Bacurau cheira a morte. A primeira sequência do longa é a passagem de um caminhão-pipa que atropela caixões pelo caminho. No povoado isolado, mas hipercontectado à Internet, os moradores, com uma grande variedade de gêneros, raças e sexualidades— vivem sem água e escondem-se quando o prefeito em campanha pela reeleição chega para distribuir mantimentos, alguns vencidos, e despejar livros velhos em frente à escola local.

Aí já começa a resistência: em meio à penúria, a médica Domingas (Sônia Braga), Teresa (Barbara Colen) e os demais moradores, com a ajuda dos bandoleiros procurados Pacote (Thomas Aquino) e Lunga (Silvero Pereira) organizam-se e ajudam-se entre eles. Quando o vilarejo literalmente desaparece dos mapas digitais e a comunidade perde a conexão com a Internet, a presença de forasteiros (gringos e sudestinos) coincide com o misterioso aparecimento de cadáveres crivados à bala. Bacurau vive uma carnificina, e é a distante São Paulo que aparece como “paiol” em que execuções públicas são televisionadas ao vivo.

Apesar de ser frequentemente lido como uma distopia contra o Brasil de Jair Bolsonaro, os diretores não confirmam (pelo menos não diretamente) o argumento. “Eu não trabalho com mensagens”, afirmou Mendonça Filho em uma conversa com a imprensa nesta terça-feira.
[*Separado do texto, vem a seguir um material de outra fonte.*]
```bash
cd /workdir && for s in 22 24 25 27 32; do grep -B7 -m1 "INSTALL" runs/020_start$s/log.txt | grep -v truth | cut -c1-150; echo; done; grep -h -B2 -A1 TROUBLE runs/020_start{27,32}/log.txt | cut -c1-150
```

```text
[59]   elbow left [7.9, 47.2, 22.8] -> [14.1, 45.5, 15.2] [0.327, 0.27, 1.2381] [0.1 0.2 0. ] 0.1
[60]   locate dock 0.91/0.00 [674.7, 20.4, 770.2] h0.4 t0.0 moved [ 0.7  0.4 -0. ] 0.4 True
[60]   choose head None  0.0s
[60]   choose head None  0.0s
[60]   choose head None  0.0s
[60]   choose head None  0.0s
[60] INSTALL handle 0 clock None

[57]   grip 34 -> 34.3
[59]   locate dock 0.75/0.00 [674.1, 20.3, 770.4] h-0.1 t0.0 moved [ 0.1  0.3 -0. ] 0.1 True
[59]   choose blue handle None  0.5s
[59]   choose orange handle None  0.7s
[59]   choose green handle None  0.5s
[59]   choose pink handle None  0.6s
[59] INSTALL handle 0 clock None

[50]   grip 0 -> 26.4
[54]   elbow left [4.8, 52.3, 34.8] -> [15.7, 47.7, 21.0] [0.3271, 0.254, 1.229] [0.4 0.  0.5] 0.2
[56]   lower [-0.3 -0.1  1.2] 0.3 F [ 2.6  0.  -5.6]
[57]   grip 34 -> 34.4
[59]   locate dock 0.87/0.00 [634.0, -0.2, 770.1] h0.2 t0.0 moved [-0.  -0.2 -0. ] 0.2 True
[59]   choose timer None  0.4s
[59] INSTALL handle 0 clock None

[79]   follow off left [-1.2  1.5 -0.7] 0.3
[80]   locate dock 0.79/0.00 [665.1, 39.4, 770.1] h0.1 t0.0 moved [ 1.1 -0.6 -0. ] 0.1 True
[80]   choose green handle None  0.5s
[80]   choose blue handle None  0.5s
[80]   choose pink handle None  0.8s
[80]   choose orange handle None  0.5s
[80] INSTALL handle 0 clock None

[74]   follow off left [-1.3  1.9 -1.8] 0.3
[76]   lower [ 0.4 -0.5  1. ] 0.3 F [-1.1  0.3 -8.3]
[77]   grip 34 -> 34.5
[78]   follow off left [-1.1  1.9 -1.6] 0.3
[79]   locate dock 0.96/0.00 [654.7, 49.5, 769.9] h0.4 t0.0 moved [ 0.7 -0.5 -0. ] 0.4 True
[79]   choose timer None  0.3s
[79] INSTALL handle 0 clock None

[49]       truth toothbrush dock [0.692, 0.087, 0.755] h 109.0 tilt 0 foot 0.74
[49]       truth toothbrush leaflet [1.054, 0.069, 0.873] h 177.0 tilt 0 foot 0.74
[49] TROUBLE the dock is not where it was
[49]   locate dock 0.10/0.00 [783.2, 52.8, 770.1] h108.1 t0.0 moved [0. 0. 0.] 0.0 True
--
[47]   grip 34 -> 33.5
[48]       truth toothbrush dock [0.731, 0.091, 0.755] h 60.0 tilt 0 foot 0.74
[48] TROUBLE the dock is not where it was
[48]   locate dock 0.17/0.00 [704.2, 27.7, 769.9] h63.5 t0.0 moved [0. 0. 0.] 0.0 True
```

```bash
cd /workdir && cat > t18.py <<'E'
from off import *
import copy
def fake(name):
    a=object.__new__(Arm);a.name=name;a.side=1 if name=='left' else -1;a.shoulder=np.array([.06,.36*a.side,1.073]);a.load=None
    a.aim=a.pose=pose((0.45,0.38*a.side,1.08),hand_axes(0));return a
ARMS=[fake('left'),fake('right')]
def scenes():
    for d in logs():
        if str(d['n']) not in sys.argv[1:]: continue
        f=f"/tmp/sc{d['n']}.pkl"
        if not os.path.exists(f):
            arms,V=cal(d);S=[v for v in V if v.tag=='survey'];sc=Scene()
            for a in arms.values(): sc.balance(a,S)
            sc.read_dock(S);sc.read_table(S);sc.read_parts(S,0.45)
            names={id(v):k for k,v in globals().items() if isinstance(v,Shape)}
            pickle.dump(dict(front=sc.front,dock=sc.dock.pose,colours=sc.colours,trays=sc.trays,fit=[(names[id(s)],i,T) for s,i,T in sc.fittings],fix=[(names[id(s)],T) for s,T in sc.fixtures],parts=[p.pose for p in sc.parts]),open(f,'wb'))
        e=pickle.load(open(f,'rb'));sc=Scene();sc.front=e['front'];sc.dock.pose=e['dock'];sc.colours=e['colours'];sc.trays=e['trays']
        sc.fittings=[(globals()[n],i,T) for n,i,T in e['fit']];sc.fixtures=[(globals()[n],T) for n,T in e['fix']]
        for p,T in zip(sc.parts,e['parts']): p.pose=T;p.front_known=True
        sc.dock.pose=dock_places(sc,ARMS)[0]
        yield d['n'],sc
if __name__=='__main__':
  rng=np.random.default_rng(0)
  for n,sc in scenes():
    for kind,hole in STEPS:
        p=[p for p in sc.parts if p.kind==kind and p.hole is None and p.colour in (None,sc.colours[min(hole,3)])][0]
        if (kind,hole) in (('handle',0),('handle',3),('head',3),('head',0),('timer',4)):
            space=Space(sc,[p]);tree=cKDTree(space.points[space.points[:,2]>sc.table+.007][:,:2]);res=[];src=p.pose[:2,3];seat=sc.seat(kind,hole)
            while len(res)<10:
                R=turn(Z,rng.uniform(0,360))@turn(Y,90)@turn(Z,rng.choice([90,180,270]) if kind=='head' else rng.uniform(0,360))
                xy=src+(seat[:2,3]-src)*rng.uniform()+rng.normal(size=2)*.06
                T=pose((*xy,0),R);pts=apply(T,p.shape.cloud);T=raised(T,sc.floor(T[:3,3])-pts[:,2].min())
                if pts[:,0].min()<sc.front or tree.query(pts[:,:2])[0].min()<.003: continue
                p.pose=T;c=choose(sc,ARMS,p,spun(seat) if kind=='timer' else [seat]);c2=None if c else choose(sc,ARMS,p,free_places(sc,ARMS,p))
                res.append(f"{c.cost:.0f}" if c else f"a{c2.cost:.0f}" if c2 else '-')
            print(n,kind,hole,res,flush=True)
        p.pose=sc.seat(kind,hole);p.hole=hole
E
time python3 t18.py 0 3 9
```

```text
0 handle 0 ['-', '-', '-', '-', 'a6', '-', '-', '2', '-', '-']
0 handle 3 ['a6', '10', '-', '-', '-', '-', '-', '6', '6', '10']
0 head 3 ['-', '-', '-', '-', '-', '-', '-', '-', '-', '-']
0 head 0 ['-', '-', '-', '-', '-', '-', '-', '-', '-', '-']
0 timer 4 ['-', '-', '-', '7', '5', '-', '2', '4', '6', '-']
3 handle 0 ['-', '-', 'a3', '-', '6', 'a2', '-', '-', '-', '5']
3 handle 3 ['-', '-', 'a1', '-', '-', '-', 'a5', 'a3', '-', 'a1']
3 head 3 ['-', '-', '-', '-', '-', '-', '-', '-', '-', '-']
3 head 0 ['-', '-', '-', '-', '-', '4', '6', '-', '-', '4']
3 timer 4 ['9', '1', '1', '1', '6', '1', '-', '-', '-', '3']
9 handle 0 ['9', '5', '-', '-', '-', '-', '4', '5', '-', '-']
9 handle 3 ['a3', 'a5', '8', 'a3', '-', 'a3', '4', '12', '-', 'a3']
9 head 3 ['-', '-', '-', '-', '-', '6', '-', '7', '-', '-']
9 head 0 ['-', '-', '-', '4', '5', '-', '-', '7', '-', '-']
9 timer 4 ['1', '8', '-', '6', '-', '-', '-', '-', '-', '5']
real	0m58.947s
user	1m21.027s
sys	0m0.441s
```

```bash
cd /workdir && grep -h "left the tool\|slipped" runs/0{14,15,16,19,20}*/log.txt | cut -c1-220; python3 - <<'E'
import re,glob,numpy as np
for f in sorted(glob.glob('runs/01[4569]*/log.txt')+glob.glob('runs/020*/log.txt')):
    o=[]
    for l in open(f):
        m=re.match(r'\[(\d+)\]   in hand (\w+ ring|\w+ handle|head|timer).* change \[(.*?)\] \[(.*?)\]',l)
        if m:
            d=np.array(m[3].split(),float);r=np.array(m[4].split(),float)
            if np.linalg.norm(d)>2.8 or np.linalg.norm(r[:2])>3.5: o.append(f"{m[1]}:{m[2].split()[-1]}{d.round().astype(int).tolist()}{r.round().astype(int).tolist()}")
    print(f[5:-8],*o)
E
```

“É um filme de gênero, os filmes de gênero são muito mais fortes quando o mundo está alimentando ideias e realidades absurdas. E nosso país é muito rico em absurdos, há alimento para mais de dois mil filmes. Bacurau é só mais um”, concordou Dornelles.

Mendonça e Dornelles gostam de lembrar que, quando começaram a produção, em 2009, o Brasil apostava na redução das muitas desigualdades sociais e o clima político, em geral, era de esperança. Quando filmaram, entre março e maio de 2018, muita coisa havia mudado e o longa assumiu um tom premonitório. No sertão do Seridó, no Rio Grande do Norte, a equipe chorou junta, por exemplo, a execução de Marielle Franco, no Rio de Janeiro.

Em 2016, quando concorreu no Festival de Cannes com Aquarius, estrelado por Sônia Braga, Mendonça Filho posou no tapete vermelho ao lado do elenco com cartazes que denunciavam o impeachment de Dilma Rousseff como um “golpe de Estado”. Com Bacuraulevou este ano o Prêmio do Júri da academia francesa.

Estreia na terra brasilis com a chancela da aclamação estrangeira, que, em certa contramão das observações sobre imperialismo no longa, aparece como reforçador das leituras mais políticas do filme .

“A crítica está na gente. A gente que está criticando o Governo e se apoia nas coisas que vemos para reafirmar a sensação de revolta pela perda de direitos, a angústia do Brasil que ainda se vê colônia exploratória em pleno 2019”, diz Karine Teles, que interpreta uma das forasteiras que rompem a rotina do vilarejo.

A estrela Sônia Braga, que dedicou seu papel a Marielle Franco, é mais direta em suas colocações políticas. “Minha esperança é que, já que o filme se passa no futuro, desperte nas pessoas um caráter de revisão. Que elas possam rever o Brasil e nossas necessidades, porque, no fundo, todo mundo quer a mesma coisa, de verdade.

Quem é que não quer que uma pessoa coma três vezes ao dia, que vá à escola, que tenha cultura? Como vamos voltar a conversar? Eu tenho essa esperança, como artista, de que a gente volte a encontrar um caminho, rápido”, discursou.

Em Bacurau, só há dois caminhos possíveis: resistir e lutar ou morrer. E a cada minuto de suspense bem elaborado, a cada momento em que se invertem os papeis entre oprimido e opressor, o filme faz a plateia vibrar. C

om fotografia e sonoplastia impecáveis, explode em abandono, solidariedade, violência, política, dor e união. Nada sai ileso de lá. Por isso, a placa que dá as boas-vindas ao povoado fictício e ao longa distópico reza: “Se for, vá na paz”.